CAPE TOWN — South Africa “technically” entered the third wave of COVID-19 on Thursday according to the statistics, the country’s National Institute for Communicable Diseases said in a statement of daily update on COVID-19.
The national seven-day moving average incidence, which reached 5,959 cases, exceeded the new wave threshold defined by the Ministerial Advisory Committee of the government. The threshold was defined as 30 percent of the peak incidence of the previous wave.
The statement also reported 9,149 new COVID-19 cases, bringing the national tally to 1,722,086. Thursday’s positivity testing rate was 15.7 percent, it said.
The majority of new cases reported on Thursday were from the Gauteng province, which hosts the nation’s economic hub Johannesburg and the administrative capital Pretoria, accounting for 61 percent of the cases, according to the statement. Western Cape province, home to the legislative capital Cape Town, came second with 10 percent of the new cases, it read.
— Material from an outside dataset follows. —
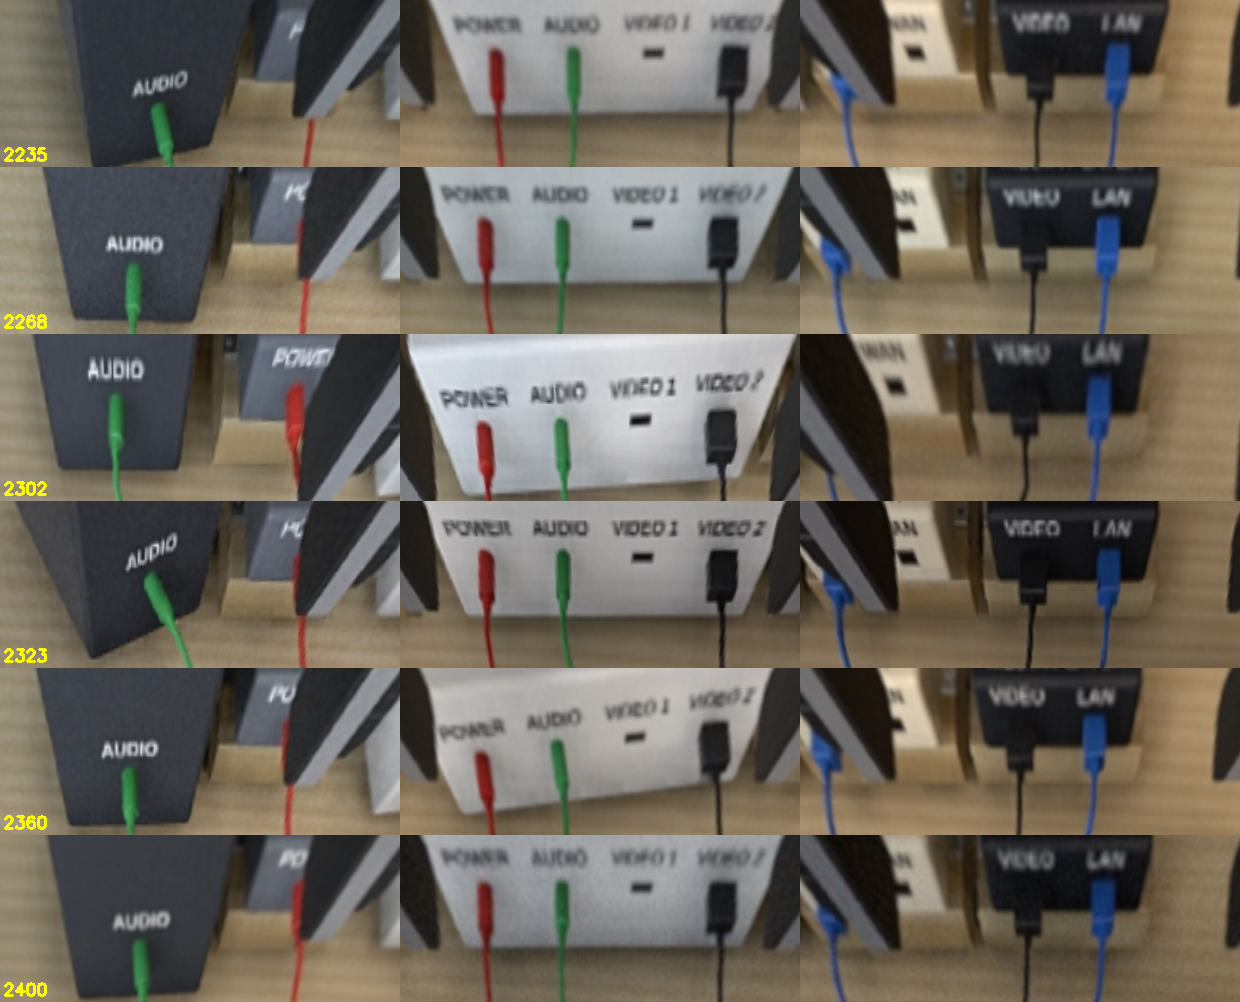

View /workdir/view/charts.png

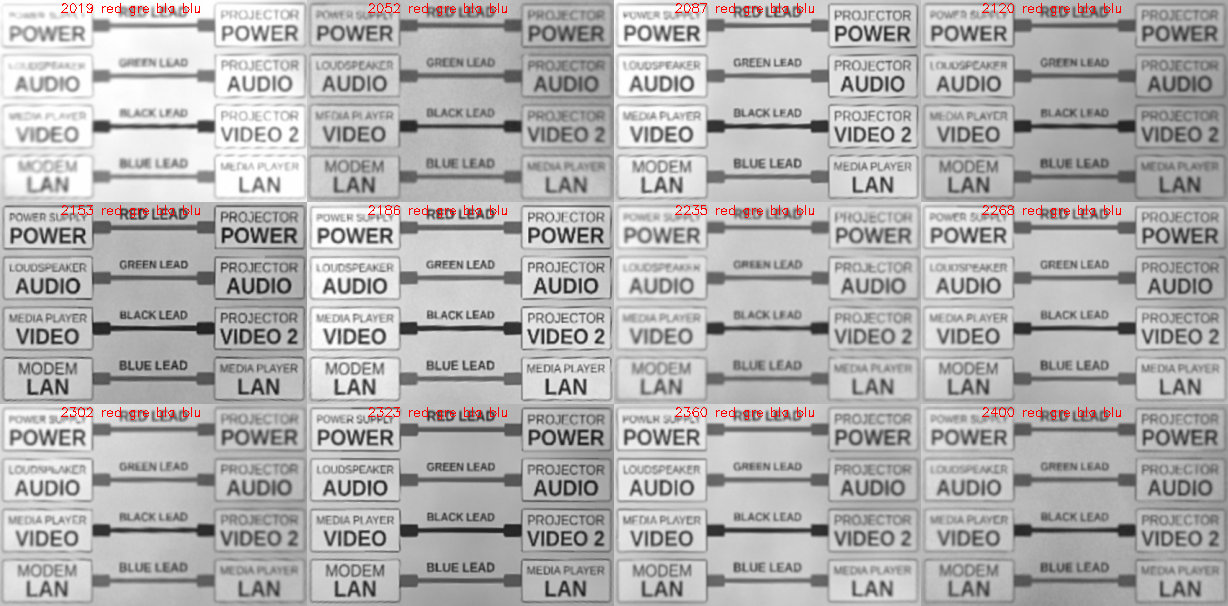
Previously, four of South Africa’s nine provinces, including Northern Cape, Free State, North West and Gauteng, had already entered a third wave at the provincial level. On Thursday morning, Western Cape said it was entering the third wave.
The nation plans to vaccinate about 67 percent of the population by the end of this year with three phases to achieve herd immunity.
Following the first phase for healthcare workers only, the current second phase inoculates persons aged 60 years and above first, who will be followed by other groups of people including essential workers, persons in congregate settings and persons over 18 years of age with co-morbidities.
South Africa, which has the highest national tally of COVID-19 in Africa, moved to lockdown level two from the previous level one from May 31 as the number of infections began to rise sharply in several parts of the country and the positivity rate more than doubled in a month, from around 4 percent to more than 11 percent.